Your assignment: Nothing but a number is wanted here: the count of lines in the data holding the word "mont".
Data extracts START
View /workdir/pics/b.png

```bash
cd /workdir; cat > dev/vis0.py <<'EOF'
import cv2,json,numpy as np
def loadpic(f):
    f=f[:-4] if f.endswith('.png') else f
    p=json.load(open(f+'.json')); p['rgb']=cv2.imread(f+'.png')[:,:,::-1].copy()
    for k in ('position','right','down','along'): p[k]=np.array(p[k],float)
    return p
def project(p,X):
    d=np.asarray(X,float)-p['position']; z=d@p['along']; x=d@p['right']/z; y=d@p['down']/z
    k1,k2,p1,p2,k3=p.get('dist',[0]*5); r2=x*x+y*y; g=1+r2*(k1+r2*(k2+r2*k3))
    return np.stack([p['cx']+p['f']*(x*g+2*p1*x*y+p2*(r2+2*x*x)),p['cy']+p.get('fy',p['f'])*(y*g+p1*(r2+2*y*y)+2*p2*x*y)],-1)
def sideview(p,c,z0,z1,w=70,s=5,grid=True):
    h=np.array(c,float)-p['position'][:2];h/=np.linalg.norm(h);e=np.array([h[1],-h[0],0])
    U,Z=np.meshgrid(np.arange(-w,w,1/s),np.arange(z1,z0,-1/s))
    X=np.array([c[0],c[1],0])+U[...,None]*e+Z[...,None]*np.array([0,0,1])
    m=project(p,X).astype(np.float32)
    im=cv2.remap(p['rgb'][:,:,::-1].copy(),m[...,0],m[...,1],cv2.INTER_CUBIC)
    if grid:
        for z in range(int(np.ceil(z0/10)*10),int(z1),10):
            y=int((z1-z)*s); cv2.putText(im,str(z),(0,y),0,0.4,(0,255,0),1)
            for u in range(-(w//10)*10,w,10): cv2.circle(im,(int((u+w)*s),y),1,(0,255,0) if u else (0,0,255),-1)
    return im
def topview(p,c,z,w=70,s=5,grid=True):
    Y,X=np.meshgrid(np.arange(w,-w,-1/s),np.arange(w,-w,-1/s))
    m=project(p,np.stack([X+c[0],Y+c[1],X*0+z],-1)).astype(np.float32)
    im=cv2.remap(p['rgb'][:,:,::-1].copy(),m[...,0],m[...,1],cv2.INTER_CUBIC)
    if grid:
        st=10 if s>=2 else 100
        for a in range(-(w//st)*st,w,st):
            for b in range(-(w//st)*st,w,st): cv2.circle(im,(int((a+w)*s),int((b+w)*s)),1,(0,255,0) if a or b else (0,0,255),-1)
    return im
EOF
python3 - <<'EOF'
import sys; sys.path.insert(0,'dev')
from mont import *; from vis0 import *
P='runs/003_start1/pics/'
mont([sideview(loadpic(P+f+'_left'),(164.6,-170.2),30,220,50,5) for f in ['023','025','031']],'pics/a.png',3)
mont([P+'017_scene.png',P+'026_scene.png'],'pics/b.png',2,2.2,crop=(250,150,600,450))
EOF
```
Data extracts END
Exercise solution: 3